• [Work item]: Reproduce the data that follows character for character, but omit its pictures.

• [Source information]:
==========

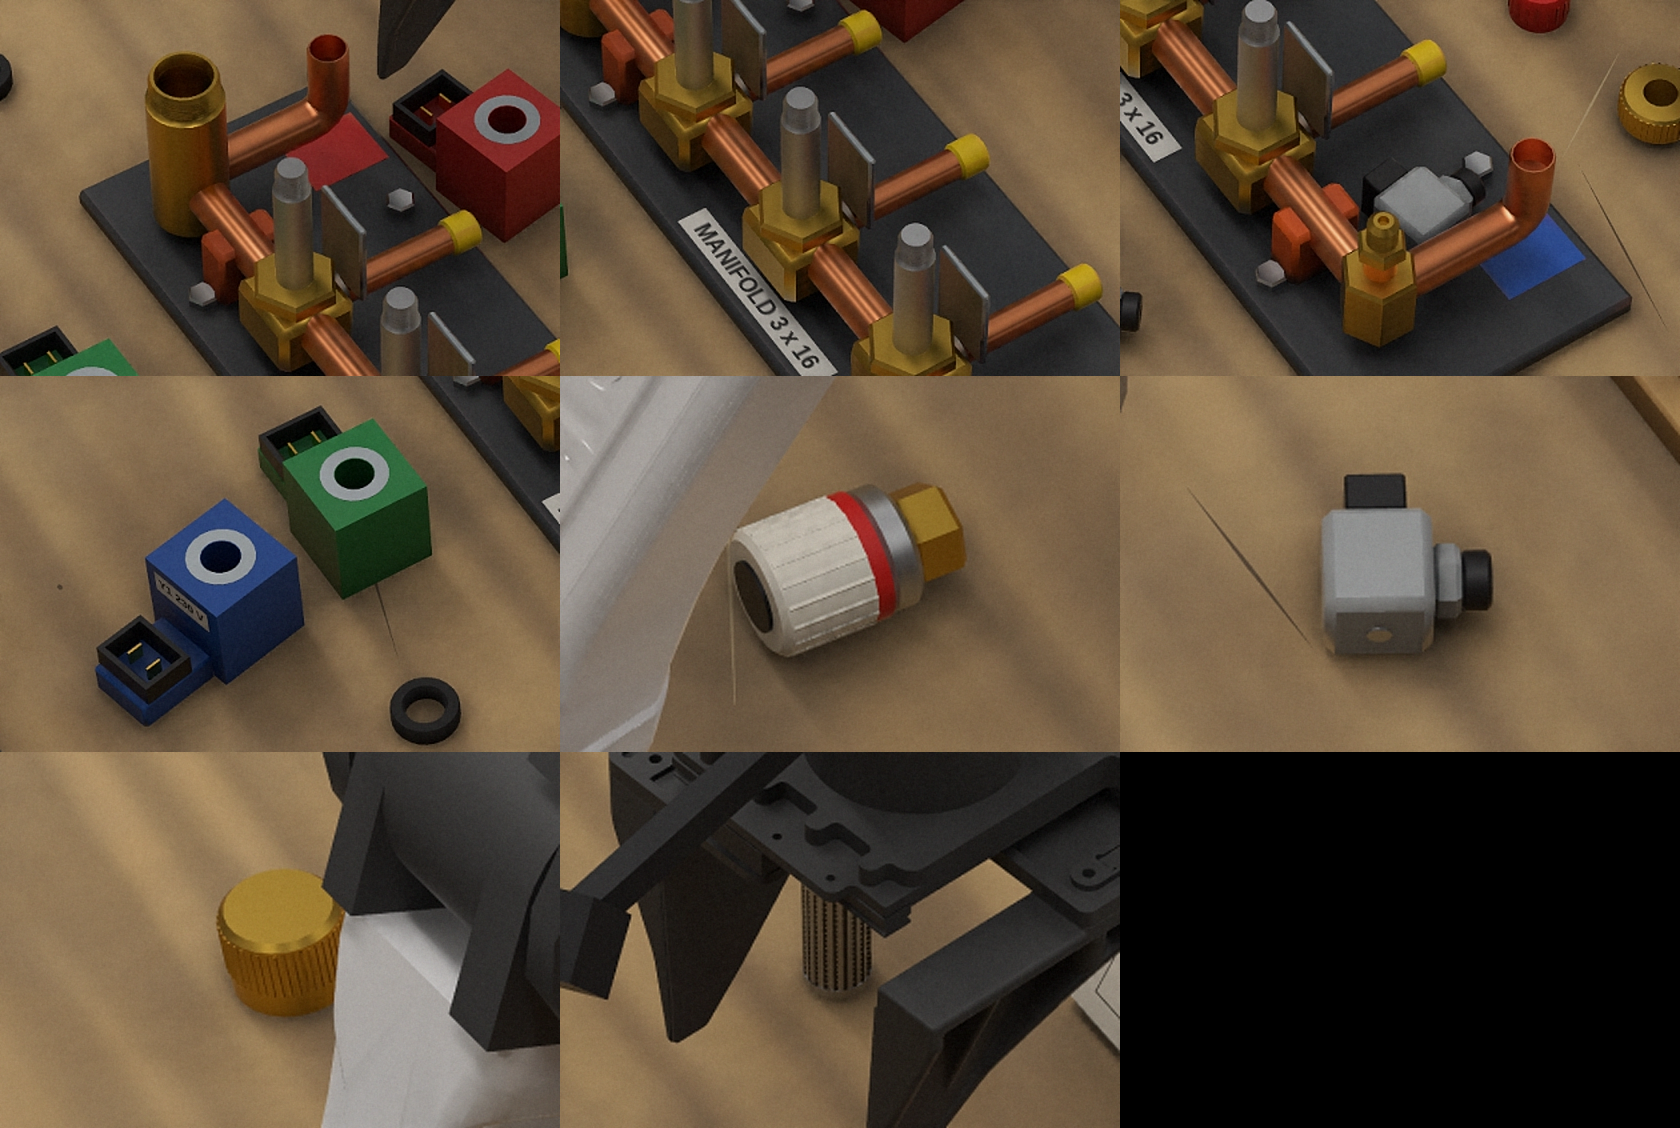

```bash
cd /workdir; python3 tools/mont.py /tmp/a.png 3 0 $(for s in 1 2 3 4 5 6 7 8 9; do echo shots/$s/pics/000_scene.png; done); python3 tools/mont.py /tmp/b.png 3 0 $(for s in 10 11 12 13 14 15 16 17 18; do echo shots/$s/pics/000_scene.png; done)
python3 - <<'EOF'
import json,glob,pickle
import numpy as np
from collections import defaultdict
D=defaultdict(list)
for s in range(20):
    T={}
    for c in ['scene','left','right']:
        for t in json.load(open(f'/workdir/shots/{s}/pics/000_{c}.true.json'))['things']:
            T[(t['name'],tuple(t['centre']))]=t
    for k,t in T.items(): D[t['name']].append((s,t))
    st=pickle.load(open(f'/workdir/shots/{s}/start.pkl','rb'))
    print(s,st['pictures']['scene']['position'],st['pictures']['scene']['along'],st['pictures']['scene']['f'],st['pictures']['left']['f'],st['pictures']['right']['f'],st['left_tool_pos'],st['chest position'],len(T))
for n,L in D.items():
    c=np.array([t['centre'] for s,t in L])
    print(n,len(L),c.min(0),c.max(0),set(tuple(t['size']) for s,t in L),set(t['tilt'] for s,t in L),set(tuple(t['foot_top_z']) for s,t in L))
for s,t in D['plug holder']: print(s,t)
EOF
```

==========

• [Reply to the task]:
```bash
cd /workdir; python3 tools/mont.py /tmp/a.png 3 0 $(for s in 1 2 3 4 5 6 7 8 9; do echo shots/$s/pics/000_scene.png; done); python3 tools/mont.py /tmp/b.png 3 0 $(for s in 10 11 12 13 14 15 16 17 18; do echo shots/$s/pics/000_scene.png; done)
python3 - <<'EOF'
import json,glob,pickle
import numpy as np
from collections import defaultdict
D=defaultdict(list)
for s in range(20):
    T={}
    for c in ['scene','left','right']:
        for t in json.load(open(f'/workdir/shots/{s}/pics/000_{c}.true.json'))['things']:
            T[(t['name'],tuple(t['centre']))]=t
    for k,t in T.items(): D[t['name']].append((s,t))
    st=pickle.load(open(f'/workdir/shots/{s}/start.pkl','rb'))
    print(s,st['pictures']['scene']['position'],st['pictures']['scene']['along'],st['pictures']['scene']['f'],st['pictures']['left']['f'],st['pictures']['right']['f'],st['left_tool_pos'],st['chest position'],len(T))
for n,L in D.items():
    c=np.array([t['centre'] for s,t in L])
    print(n,len(L),c.min(0),c.max(0),set(tuple(t['size']) for s,t in L),set(t['tilt'] for s,t in L),set(tuple(t['foot_top_z']) for s,t in L))
for s,t in D['plug holder']: print(s,t)
EOF
```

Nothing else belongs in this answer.